Recalling the vitriolic campaign he initiated against TrueCar last year, Ziegler says he sent mass e-mails to dealers, who, in turn, contacted their state associations. The trade groups then reached out to legislators and each state’s governing bodies, raising questions about the legality of the service. It was that strategy that provoked California, Colorado, Indiana, Louisiana, Nebraska, Oklahoma, Virginia and Wisconsin to take action.

Ziegler’s battle against TrueCar might be over, but his crusade against companies that make dealers out to be bad guys in order to sell their services is far from over. His next target, he says, is Carfax. But he makes clear that the goal isn’t to put companies out of business. He just wants them to change their ways.

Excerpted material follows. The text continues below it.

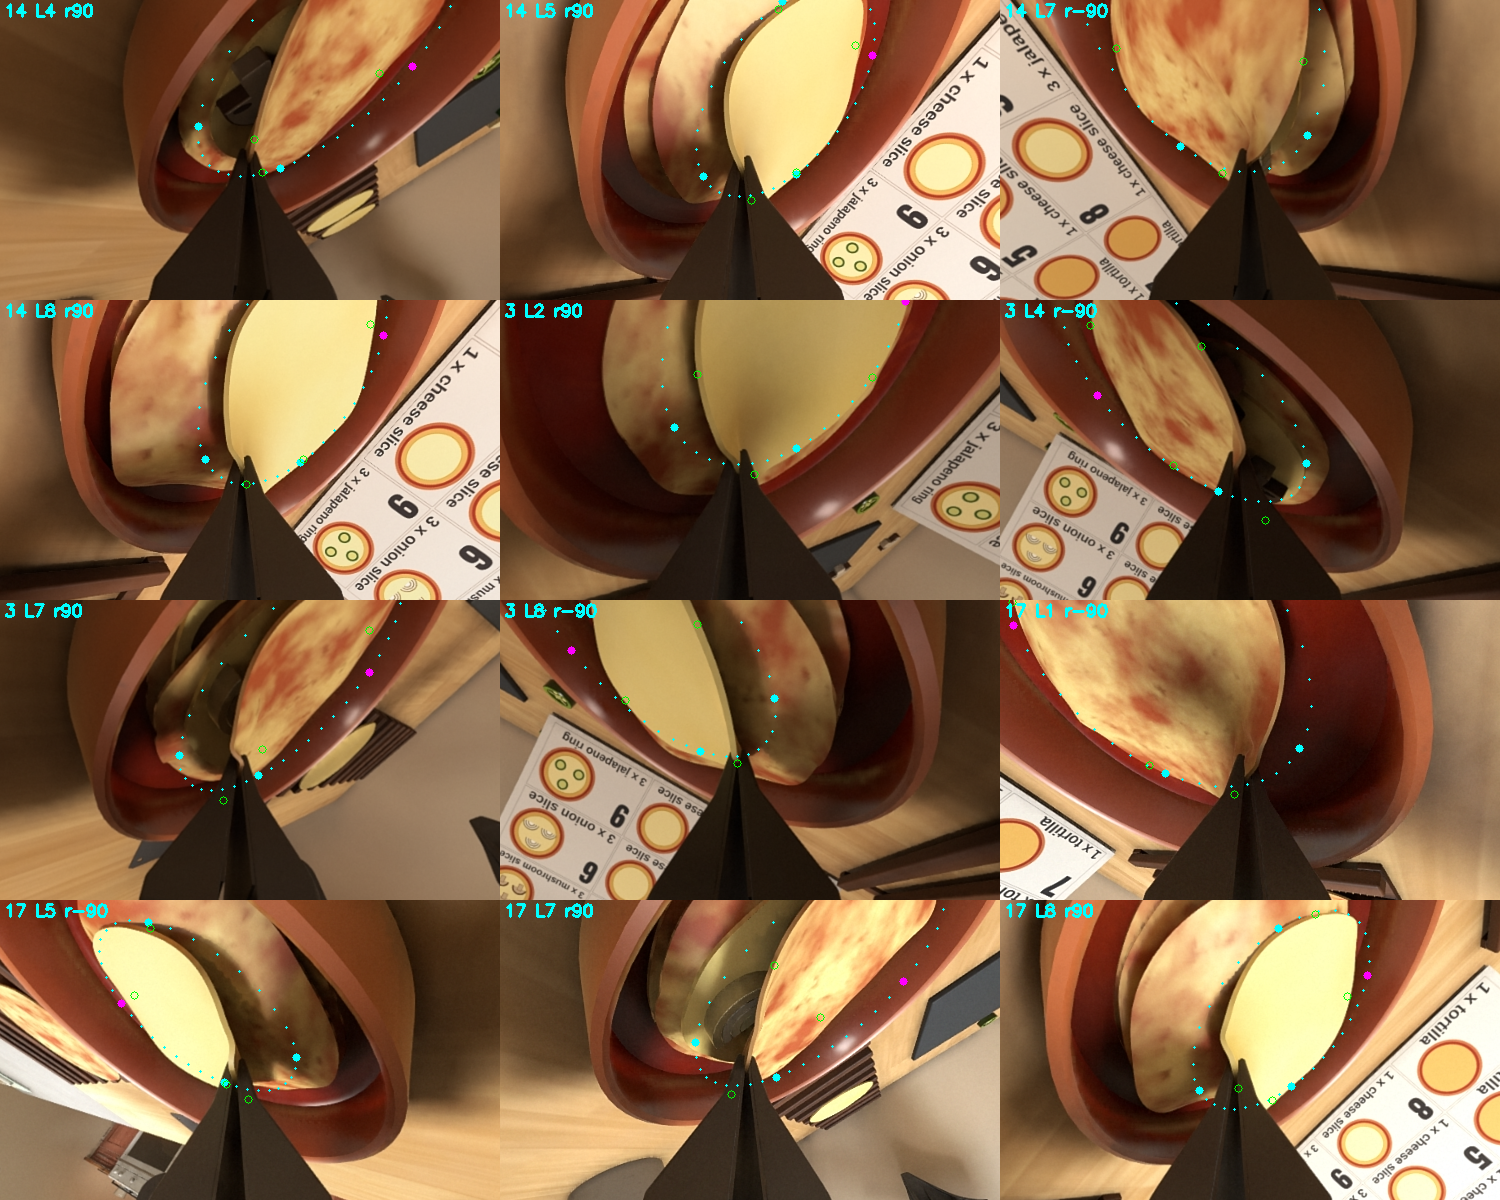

Painter doesn’t deny how close his company came to collapse when dealers, including dealer groups like Group 1 Automotive, began dropping the service in large numbers. “At our peak, we had an $8 million loss in one month, so it was a pretty awful mess,” he says.

But as TrueCar repaired its image and compliance mishaps, it did the same with its bank account. Absent its fourth quarter earnings for 2012, Painter says, “We are roaring back,” even though the company has yet to reach positive cash flow.

“I think the business has stabilized for sure. If you were a dealer on the program, I think you genuinely questioned: ‘Is this company even going to be around in a couple of months?’ I think we’ve answered that question.”